We drove it down and started setting up. When we eventually got sound, it turned out that the system Luc had built so far worked perfectly fine! I felt a euforic relief! Now it really felt that the project had come to its destination! And when the rain stopped, the audience could, in spite of all, be very close and we decided to skip the external PA. Except for a long cable with 230V to Anders’ equipment, we were entirely self-serving! For a small audience, this is ideal.
About 25 people came, of which were about 10 children. Since we were prepared for rain, all the soundmakers (Luc doesn’t call himself a musician, and I’d rather avoid it too) inside the van. Unfortunately, thus, we only saw fragments of the dance, but we noticed it anyway, not the least when Alexandra started rocking the whole van! Anders had recorded sounds from the Hitchcock-inspired gang of jackdaws that had gathered in the barn of the “angry farmer” nearby, and from the water. This mixed with the live sounds in a fascinating way.
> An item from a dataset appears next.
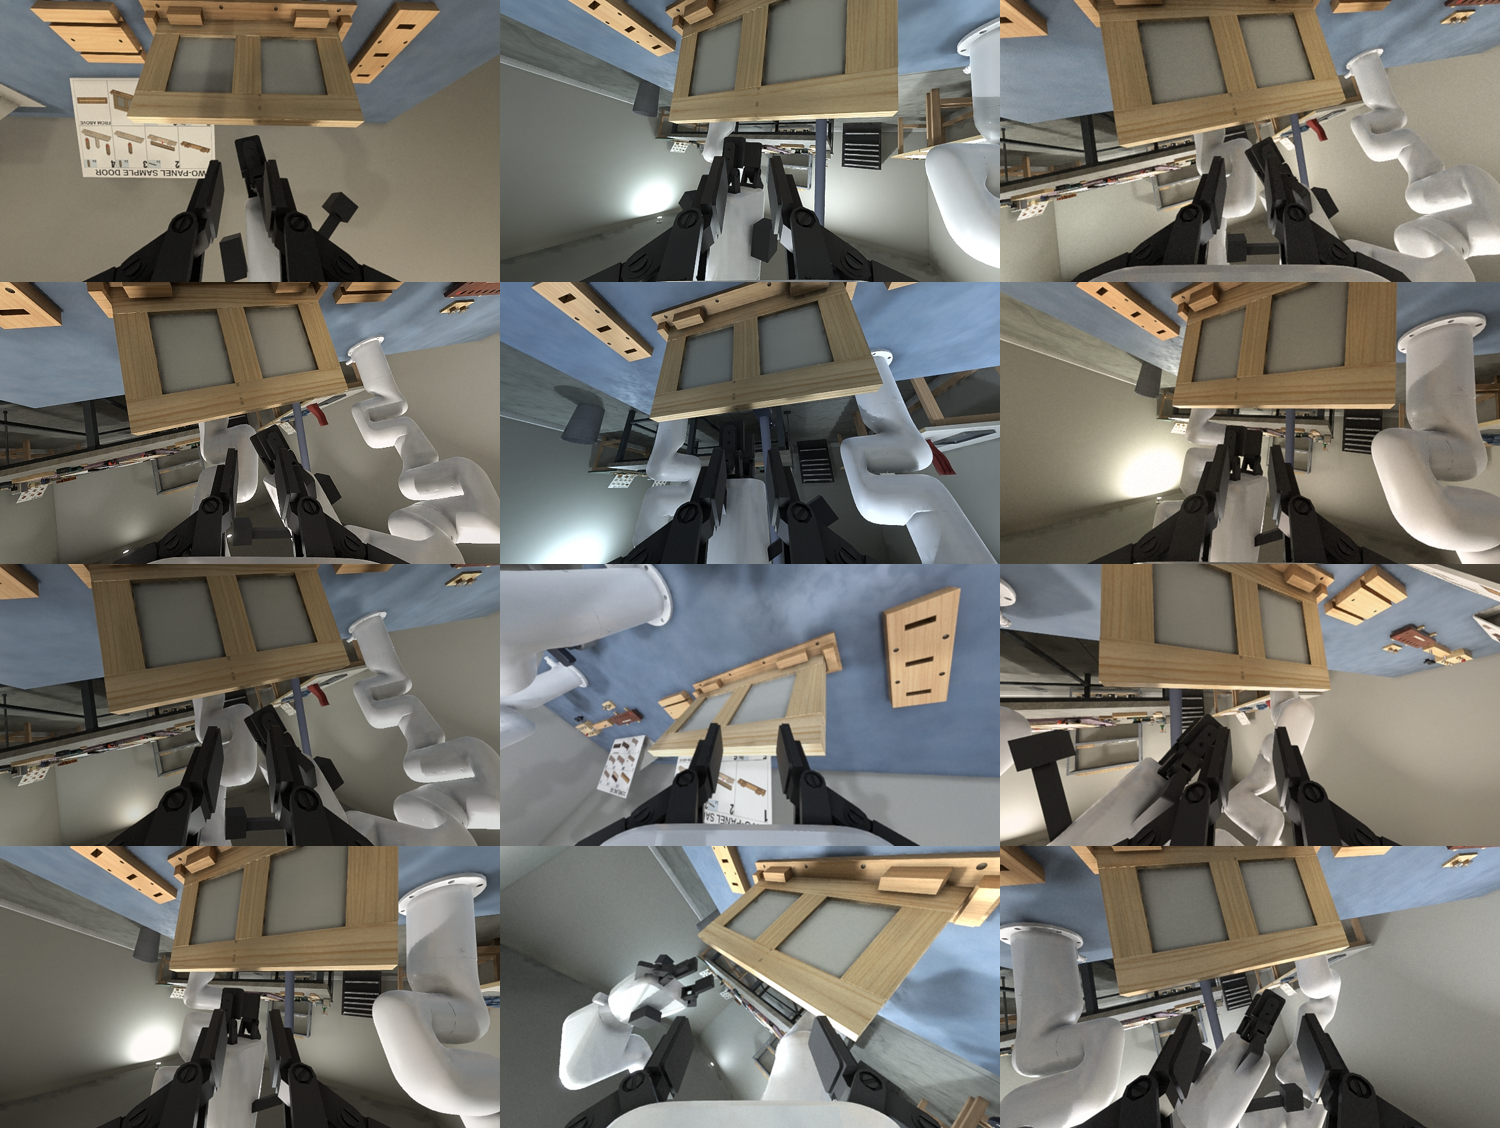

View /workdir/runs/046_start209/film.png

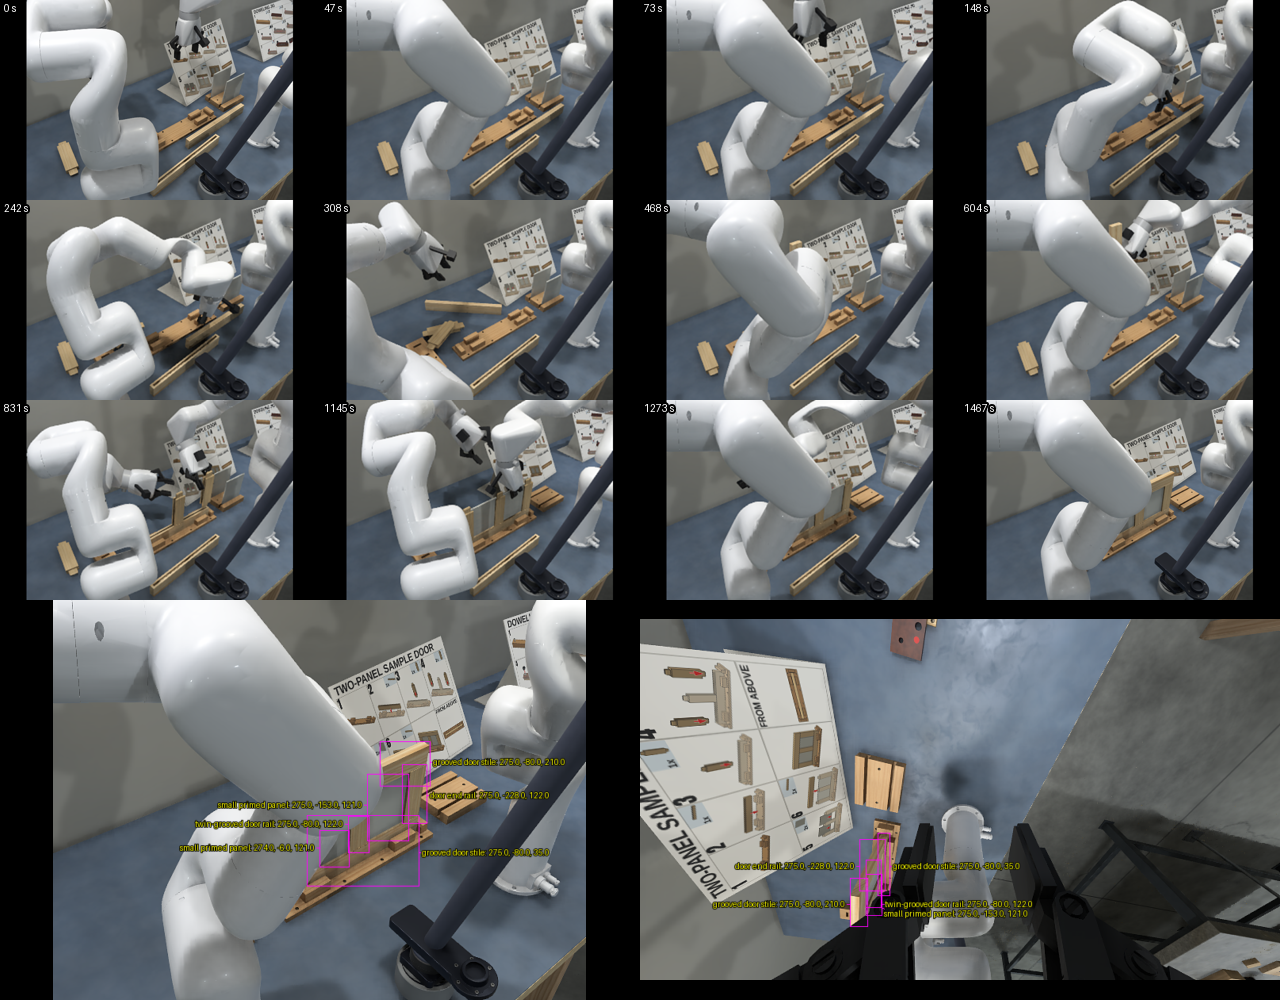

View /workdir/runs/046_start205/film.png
Jesper had an introduction, and we started. Luc played his PD patches with his own constructed hand held midi interface, Anders his prepared speakers with lentils and cassette tape reversing machine prepared with a beer can, and more things I can’t describe. He had mounted a contact mike on the left inner wall, as had I on the right one. Thus, both had feedback possibilities to work with. Our own PA had bass elements on the left channel and the piezo buzzers on the right, so we could play acousmatically between these different systems. I had earlier in Stockholm cut slots in on the under side of my Platforms, which work like hooks for hinging them on a steel bar situated in the lower end of the inner sides of the side walls. Thus, they also come into direct contact with the steelworks of the van, and thus they also have feedback possibilities to play with, at the same time as the walls of course also amplify the sounds acoustically.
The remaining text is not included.